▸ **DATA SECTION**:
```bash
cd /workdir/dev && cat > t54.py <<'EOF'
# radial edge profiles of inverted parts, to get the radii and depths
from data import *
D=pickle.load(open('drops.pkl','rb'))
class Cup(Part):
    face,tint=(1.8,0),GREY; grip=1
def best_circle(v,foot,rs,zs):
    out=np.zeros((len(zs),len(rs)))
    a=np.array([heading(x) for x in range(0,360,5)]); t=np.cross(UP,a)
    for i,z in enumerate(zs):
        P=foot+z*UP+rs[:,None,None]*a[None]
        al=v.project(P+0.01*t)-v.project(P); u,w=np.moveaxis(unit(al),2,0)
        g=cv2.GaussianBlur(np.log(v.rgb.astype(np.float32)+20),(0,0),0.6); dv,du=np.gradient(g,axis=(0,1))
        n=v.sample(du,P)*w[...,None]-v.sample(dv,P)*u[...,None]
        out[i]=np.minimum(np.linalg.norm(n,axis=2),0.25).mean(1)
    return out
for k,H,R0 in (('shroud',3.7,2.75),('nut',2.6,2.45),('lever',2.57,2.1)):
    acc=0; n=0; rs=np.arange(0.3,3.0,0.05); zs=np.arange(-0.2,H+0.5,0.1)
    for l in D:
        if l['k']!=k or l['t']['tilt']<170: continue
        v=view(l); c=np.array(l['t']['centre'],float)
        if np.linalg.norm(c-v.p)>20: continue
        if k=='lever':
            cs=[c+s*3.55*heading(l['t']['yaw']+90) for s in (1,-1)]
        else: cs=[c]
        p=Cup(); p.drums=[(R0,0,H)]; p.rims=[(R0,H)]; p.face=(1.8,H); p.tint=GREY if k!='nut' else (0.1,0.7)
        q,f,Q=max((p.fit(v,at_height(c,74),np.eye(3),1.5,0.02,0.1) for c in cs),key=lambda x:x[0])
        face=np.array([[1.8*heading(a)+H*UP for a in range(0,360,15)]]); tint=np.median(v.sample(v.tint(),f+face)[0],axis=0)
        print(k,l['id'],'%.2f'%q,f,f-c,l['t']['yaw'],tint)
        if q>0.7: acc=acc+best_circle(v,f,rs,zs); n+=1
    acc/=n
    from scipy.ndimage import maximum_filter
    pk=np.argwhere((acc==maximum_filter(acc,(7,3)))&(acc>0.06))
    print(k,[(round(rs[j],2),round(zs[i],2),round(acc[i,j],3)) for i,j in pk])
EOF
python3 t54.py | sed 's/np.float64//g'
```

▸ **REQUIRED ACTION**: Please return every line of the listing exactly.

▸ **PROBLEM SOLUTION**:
```bash
cd /workdir/dev && cat > t54.py <<'EOF'
# radial edge profiles of inverted parts, to get the radii and depths
from data import *
D=pickle.load(open('drops.pkl','rb'))
class Cup(Part):
    face,tint=(1.8,0),GREY; grip=1
def best_circle(v,foot,rs,zs):
    out=np.zeros((len(zs),len(rs)))
    a=np.array([heading(x) for x in range(0,360,5)]); t=np.cross(UP,a)
    for i,z in enumerate(zs):
        P=foot+z*UP+rs[:,None,None]*a[None]
        al=v.project(P+0.01*t)-v.project(P); u,w=np.moveaxis(unit(al),2,0)
        g=cv2.GaussianBlur(np.log(v.rgb.astype(np.float32)+20),(0,0),0.6); dv,du=np.gradient(g,axis=(0,1))
        n=v.sample(du,P)*w[...,None]-v.sample(dv,P)*u[...,None]
        out[i]=np.minimum(np.linalg.norm(n,axis=2),0.25).mean(1)
    return out
for k,H,R0 in (('shroud',3.7,2.75),('nut',2.6,2.45),('lever',2.57,2.1)):
    acc=0; n=0; rs=np.arange(0.3,3.0,0.05); zs=np.arange(-0.2,H+0.5,0.1)
    for l in D:
        if l['k']!=k or l['t']['tilt']<170: continue
        v=view(l); c=np.array(l['t']['centre'],float)
        if np.linalg.norm(c-v.p)>20: continue
        if k=='lever':
            cs=[c+s*3.55*heading(l['t']['yaw']+90) for s in (1,-1)]
        else: cs=[c]
        p=Cup(); p.drums=[(R0,0,H)]; p.rims=[(R0,H)]; p.face=(1.8,H); p.tint=GREY if k!='nut' else (0.1,0.7)
        q,f,Q=max((p.fit(v,at_height(c,74),np.eye(3),1.5,0.02,0.1) for c in cs),key=lambda x:x[0])
        face=np.array([[1.8*heading(a)+H*UP for a in range(0,360,15)]]); tint=np.median(v.sample(v.tint(),f+face)[0],axis=0)
        print(k,l['id'],'%.2f'%q,f,f-c,l['t']['yaw'],tint)
        if q>0.7: acc=acc+best_circle(v,f,rs,zs); n+=1
    acc/=n
    from scipy.ndimage import maximum_filter
    pk=np.argwhere((acc==maximum_filter(acc,(7,3)))&(acc>0.06))
    print(k,[(round(rs[j],2),round(zs[i],2),round(acc[i,j],3)) for i,j in pk])
EOF
python3 t54.py | sed 's/np.float64//g'
```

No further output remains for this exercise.